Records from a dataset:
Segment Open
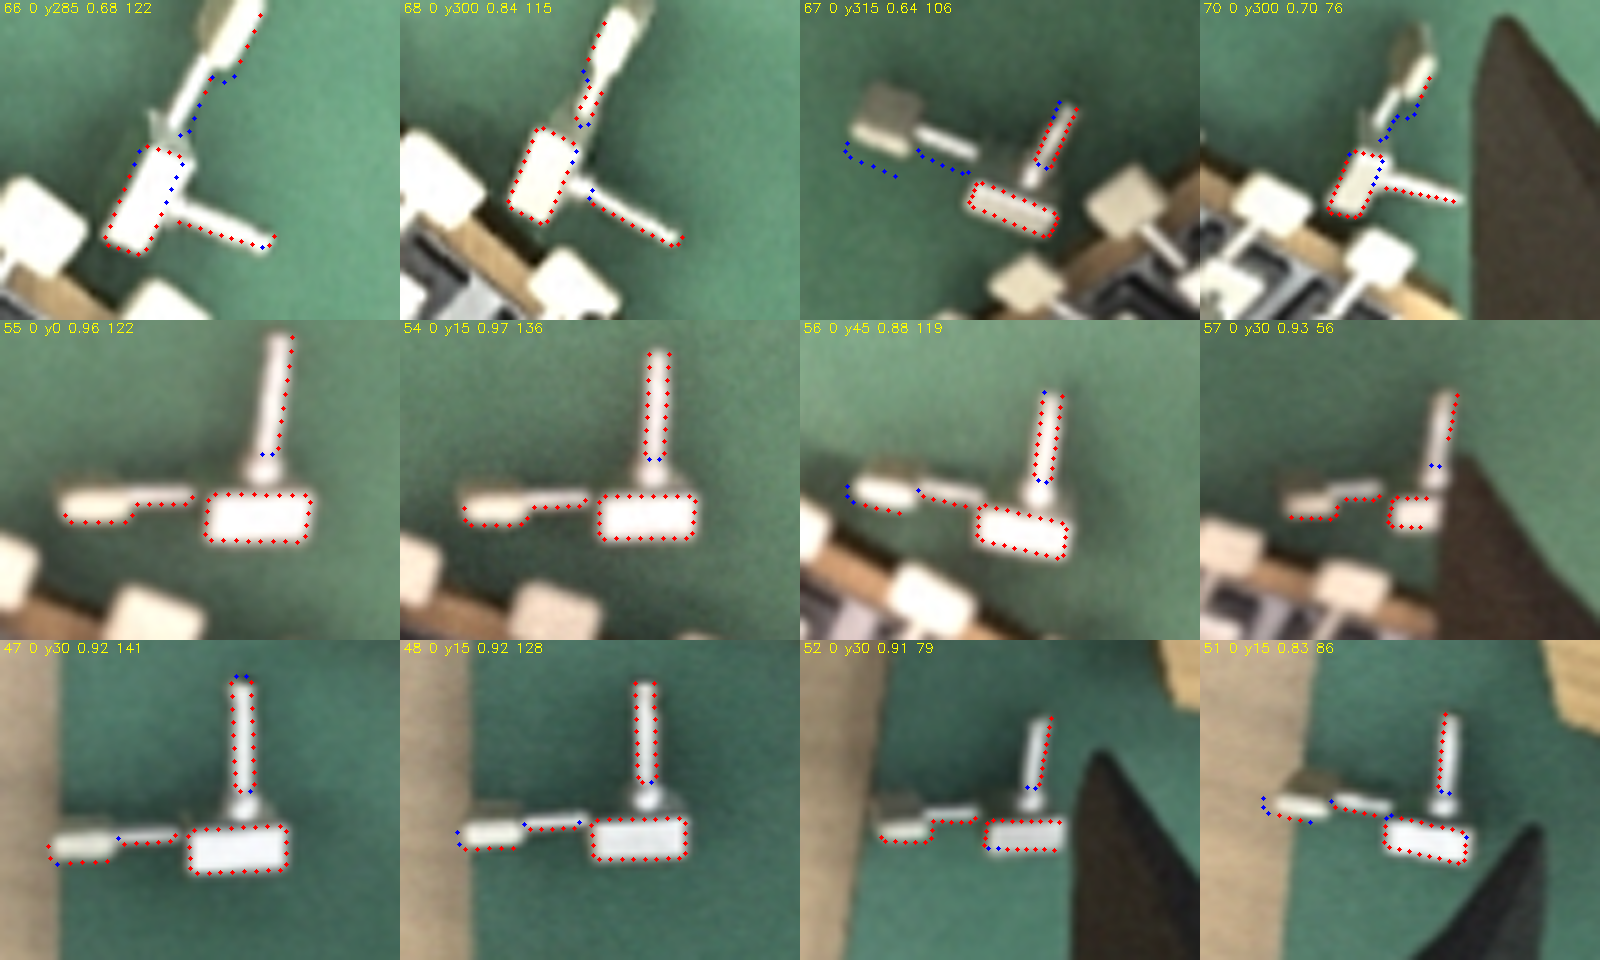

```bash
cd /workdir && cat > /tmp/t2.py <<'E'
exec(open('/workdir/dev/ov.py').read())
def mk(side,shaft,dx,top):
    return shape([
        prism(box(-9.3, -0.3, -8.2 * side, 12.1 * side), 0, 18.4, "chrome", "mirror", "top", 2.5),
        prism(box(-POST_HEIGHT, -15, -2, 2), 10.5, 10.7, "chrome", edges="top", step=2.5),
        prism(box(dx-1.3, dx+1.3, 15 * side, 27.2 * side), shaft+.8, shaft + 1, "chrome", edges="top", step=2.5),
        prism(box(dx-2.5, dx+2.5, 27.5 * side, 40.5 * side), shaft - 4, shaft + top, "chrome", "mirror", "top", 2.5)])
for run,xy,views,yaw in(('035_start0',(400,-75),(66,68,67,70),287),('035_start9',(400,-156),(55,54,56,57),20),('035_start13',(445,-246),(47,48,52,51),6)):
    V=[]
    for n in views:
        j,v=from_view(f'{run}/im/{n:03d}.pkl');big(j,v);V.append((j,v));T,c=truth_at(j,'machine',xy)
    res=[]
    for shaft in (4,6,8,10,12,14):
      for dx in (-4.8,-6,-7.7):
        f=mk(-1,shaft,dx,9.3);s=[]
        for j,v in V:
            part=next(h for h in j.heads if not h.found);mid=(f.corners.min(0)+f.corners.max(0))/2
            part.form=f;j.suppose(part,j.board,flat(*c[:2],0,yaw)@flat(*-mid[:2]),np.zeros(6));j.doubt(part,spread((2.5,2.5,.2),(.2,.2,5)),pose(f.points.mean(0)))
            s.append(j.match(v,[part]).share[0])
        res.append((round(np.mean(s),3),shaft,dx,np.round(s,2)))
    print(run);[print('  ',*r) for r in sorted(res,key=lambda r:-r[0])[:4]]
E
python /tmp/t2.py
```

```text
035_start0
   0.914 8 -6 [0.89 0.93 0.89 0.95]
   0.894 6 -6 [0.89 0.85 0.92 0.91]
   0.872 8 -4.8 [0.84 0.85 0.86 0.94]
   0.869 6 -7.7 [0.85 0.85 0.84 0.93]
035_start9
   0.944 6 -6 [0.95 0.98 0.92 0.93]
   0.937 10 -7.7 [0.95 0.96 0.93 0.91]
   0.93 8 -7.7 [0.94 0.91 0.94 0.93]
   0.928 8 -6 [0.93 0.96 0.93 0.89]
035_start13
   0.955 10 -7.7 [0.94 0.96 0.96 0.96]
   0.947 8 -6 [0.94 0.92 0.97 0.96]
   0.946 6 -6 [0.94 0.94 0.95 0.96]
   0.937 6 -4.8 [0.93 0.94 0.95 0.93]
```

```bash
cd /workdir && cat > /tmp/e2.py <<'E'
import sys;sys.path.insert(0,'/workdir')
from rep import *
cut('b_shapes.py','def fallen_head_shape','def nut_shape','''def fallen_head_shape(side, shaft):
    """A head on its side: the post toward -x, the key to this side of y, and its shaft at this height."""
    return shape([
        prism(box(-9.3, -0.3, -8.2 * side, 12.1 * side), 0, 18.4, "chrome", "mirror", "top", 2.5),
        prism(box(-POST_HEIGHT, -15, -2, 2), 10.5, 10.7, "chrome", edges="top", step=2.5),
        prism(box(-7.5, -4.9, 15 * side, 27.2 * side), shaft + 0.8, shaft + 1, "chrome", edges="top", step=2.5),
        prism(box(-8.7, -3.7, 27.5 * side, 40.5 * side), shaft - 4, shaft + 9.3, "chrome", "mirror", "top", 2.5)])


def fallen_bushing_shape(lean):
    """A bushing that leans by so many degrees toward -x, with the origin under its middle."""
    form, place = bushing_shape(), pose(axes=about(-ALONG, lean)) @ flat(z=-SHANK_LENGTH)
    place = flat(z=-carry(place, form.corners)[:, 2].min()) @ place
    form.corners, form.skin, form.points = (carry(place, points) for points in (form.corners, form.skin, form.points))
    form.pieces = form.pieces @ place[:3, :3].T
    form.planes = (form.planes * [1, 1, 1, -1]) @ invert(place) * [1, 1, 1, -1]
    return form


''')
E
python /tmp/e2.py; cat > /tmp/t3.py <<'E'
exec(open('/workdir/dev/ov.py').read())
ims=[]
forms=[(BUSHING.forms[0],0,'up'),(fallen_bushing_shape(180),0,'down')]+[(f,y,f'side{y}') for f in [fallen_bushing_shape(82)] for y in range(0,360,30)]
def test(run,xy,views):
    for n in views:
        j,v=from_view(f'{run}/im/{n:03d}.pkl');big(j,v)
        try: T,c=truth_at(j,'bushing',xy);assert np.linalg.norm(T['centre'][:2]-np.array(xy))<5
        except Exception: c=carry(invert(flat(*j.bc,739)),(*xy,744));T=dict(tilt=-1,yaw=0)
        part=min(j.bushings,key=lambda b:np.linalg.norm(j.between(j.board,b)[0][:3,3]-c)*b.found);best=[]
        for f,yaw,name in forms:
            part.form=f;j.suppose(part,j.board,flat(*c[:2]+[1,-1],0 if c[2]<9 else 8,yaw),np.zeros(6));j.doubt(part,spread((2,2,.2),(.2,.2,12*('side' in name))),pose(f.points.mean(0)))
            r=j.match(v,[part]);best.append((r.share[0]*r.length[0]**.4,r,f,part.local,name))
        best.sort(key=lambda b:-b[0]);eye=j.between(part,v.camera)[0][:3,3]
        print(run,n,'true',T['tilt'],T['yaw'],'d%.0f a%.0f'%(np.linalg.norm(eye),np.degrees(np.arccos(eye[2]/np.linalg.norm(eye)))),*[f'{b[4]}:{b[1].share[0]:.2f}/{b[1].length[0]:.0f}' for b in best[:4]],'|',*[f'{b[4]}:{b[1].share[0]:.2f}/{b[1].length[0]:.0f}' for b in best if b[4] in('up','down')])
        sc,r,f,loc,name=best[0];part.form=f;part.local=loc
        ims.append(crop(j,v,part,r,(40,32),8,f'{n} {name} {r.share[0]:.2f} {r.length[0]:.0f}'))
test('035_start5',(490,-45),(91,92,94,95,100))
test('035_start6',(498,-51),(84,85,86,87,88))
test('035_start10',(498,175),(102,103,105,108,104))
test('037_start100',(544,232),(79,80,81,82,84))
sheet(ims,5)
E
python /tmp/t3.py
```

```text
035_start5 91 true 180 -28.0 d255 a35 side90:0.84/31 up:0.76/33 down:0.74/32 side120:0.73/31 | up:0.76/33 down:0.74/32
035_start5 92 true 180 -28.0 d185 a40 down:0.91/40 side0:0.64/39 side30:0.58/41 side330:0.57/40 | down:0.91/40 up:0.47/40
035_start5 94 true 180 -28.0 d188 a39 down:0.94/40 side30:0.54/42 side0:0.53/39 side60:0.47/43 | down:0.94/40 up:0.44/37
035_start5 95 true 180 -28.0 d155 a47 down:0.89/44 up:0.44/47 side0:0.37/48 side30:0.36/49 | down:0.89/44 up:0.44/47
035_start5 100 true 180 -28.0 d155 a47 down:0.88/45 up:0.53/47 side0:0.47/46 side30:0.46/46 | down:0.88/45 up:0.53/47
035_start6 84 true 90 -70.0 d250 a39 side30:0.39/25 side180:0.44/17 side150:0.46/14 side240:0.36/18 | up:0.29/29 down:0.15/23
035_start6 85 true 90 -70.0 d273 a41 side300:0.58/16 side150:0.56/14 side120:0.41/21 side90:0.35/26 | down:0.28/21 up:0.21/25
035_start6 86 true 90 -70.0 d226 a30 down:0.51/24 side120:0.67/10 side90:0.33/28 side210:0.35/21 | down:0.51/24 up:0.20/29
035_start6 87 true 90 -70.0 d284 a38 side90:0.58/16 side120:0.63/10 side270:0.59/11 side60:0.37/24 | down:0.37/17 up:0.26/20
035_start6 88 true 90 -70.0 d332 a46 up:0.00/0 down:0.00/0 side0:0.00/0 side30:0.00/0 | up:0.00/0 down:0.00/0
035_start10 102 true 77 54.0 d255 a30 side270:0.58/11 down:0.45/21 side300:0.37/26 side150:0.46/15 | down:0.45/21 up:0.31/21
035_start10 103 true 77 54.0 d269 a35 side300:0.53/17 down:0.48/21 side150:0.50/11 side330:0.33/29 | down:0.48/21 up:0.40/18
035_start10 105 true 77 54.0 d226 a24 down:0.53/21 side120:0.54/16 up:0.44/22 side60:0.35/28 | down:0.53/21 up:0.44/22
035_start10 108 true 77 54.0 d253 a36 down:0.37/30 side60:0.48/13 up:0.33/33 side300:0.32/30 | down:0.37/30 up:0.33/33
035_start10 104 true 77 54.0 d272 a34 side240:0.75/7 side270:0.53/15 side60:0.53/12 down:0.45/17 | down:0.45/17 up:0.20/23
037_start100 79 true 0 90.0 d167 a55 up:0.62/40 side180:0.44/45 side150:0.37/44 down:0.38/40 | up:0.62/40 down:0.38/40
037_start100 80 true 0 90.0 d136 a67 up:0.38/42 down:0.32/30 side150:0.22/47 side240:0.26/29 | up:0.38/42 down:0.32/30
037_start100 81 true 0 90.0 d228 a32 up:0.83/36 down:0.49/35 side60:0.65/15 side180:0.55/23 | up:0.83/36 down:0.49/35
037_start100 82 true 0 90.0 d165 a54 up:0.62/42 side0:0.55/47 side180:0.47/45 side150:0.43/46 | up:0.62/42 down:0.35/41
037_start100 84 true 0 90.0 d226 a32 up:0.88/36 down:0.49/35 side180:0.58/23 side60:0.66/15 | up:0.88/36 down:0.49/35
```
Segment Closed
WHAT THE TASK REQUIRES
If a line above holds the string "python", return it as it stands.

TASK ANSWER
python /tmp/t2.py
python /tmp/e2.py; cat > /tmp/t3.py <<'E'
python /tmp/t3.py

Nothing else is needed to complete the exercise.